Nossaman LLP Advises American Board of Obstetrics and Gynecology on Definition Policy on Certification
IRVINE (January 31, 2014) – On January 29, 2014, the American Board of Obstetrics and Gynecology (ABOG) adopted a new definition of an obstetrician and gynecologist and a new policy on certification. The new policy no longer precludes the treatment of men and further provides that, in order to be eligible for certification, a physician must devote a "majority" of his or her practice to obstetrics and gynecology. Advising the ABOG on behalf of David Matlock M.D., a Board-certified obstetrician/gynecologist, was Tom Curtis of Nossaman LLP.

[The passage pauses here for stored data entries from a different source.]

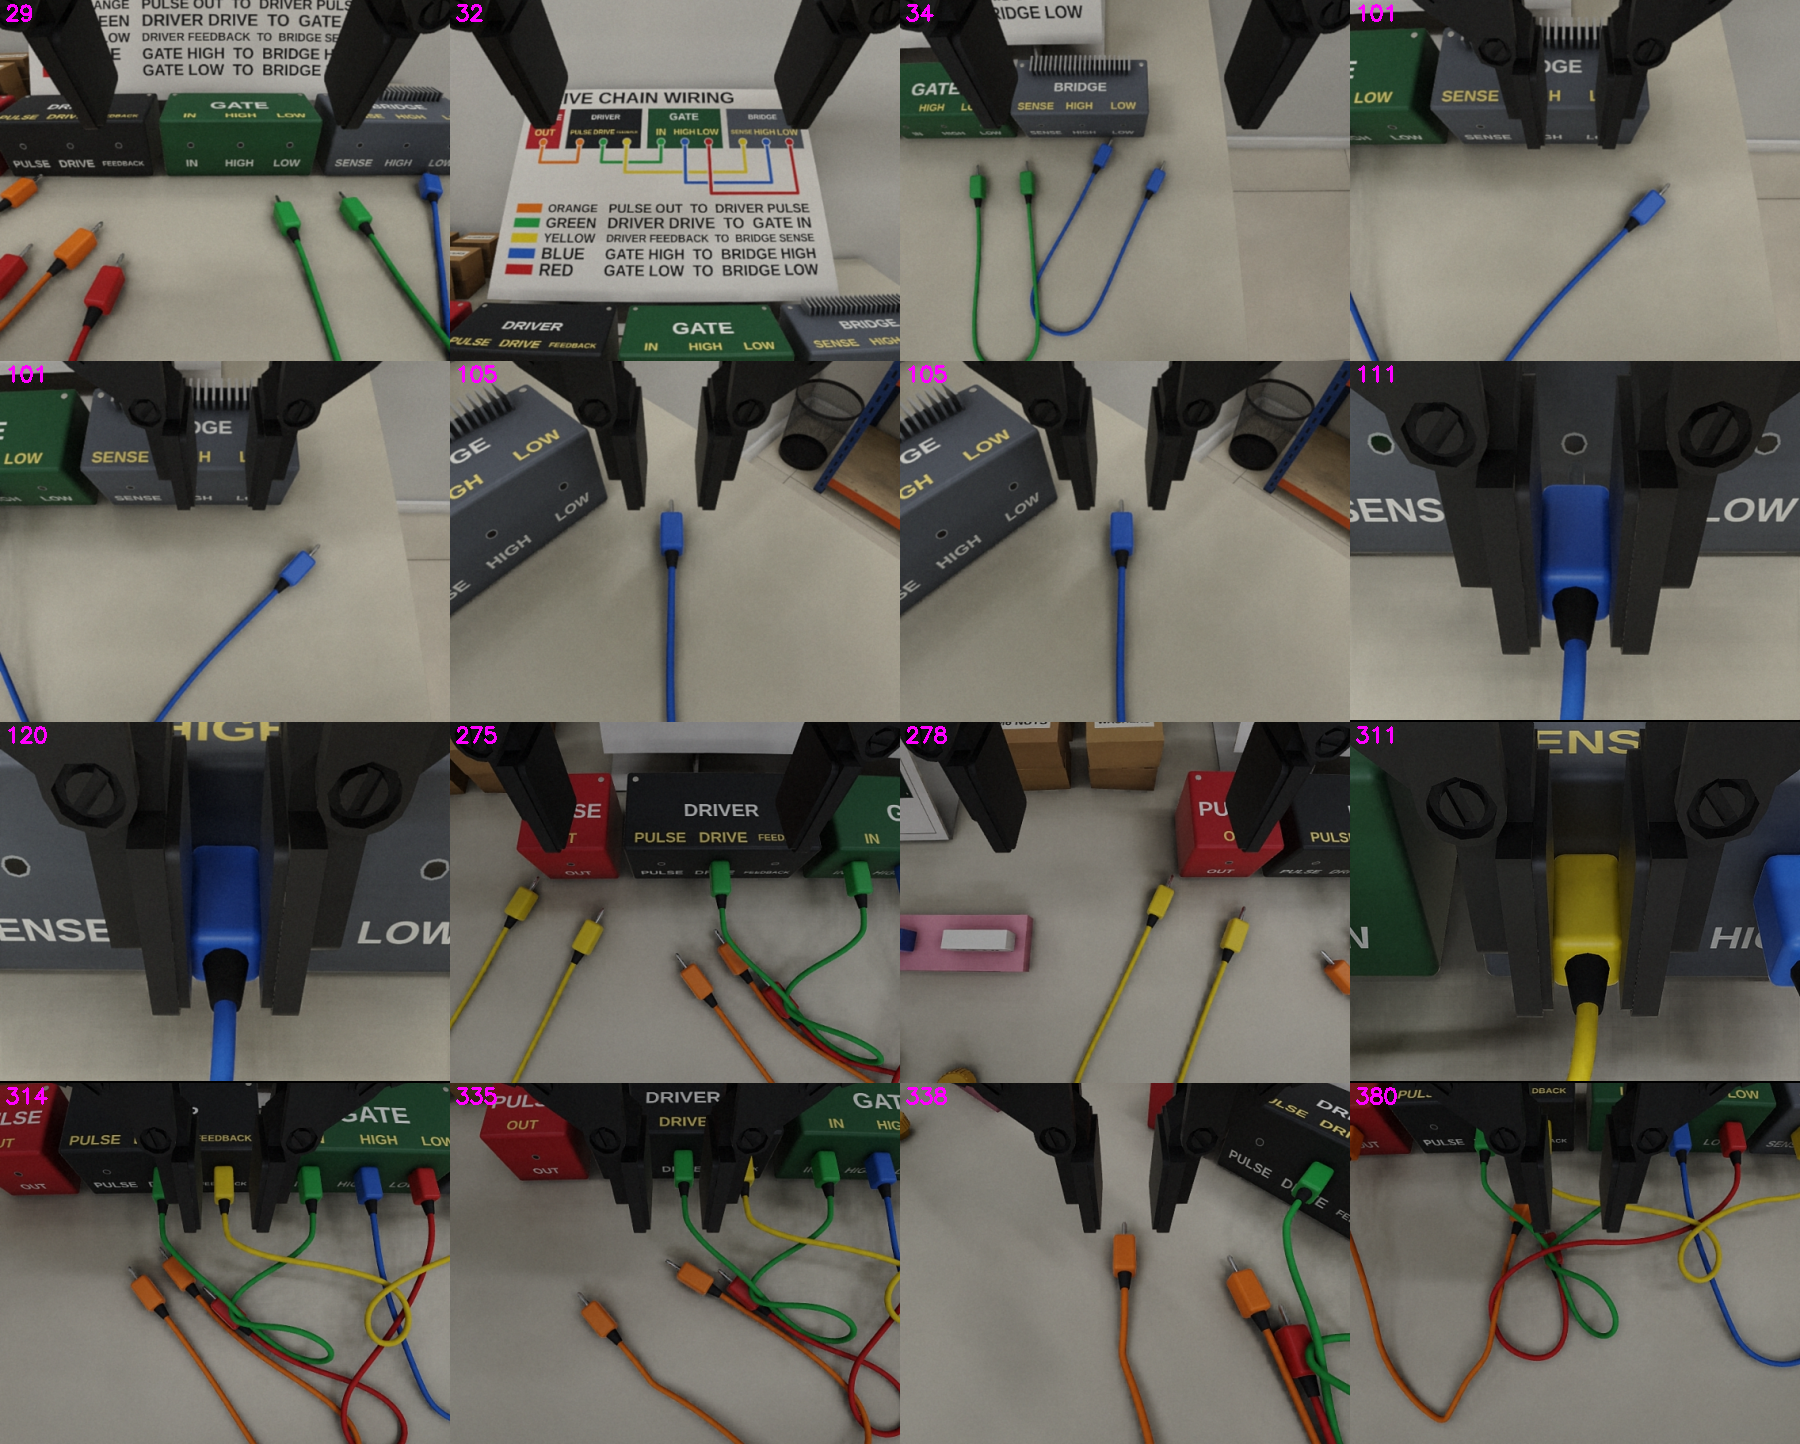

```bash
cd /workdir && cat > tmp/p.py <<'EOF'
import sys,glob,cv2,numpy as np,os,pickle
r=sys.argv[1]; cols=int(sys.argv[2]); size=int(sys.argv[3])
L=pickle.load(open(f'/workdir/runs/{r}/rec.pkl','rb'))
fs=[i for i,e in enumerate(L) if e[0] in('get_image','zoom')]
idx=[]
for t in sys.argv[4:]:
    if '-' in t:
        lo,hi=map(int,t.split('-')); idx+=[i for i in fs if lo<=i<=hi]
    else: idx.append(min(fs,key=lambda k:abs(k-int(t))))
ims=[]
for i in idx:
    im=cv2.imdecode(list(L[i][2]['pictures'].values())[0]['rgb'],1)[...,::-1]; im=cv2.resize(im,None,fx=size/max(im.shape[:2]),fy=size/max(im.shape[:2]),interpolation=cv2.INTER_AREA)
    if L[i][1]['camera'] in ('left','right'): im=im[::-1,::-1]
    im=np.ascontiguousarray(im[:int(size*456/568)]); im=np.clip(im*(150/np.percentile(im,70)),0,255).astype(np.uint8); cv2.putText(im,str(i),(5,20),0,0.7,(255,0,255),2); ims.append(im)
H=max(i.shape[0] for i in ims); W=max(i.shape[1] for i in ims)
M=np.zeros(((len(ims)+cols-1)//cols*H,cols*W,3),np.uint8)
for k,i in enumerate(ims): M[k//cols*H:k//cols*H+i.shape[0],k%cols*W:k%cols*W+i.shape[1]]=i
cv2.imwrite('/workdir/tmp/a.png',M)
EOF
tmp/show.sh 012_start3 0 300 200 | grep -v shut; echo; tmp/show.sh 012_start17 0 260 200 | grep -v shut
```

In September 2013, the ABOG adopted a policy to exclude obstetrician/gynecologists from eligibility for Board certification or recertification if they treated male patients or did not devote 75% of their practices to obstetrics and gynecology. The policy identified eight narrow exceptions under which a male patient could be treated by a Board-certified/eligible physician. Later that year, in response to protests from certain Board certified obstetrician/gynecologists, two additional exceptions were created. However, the broad prohibition against the treatment of male patients remained in place.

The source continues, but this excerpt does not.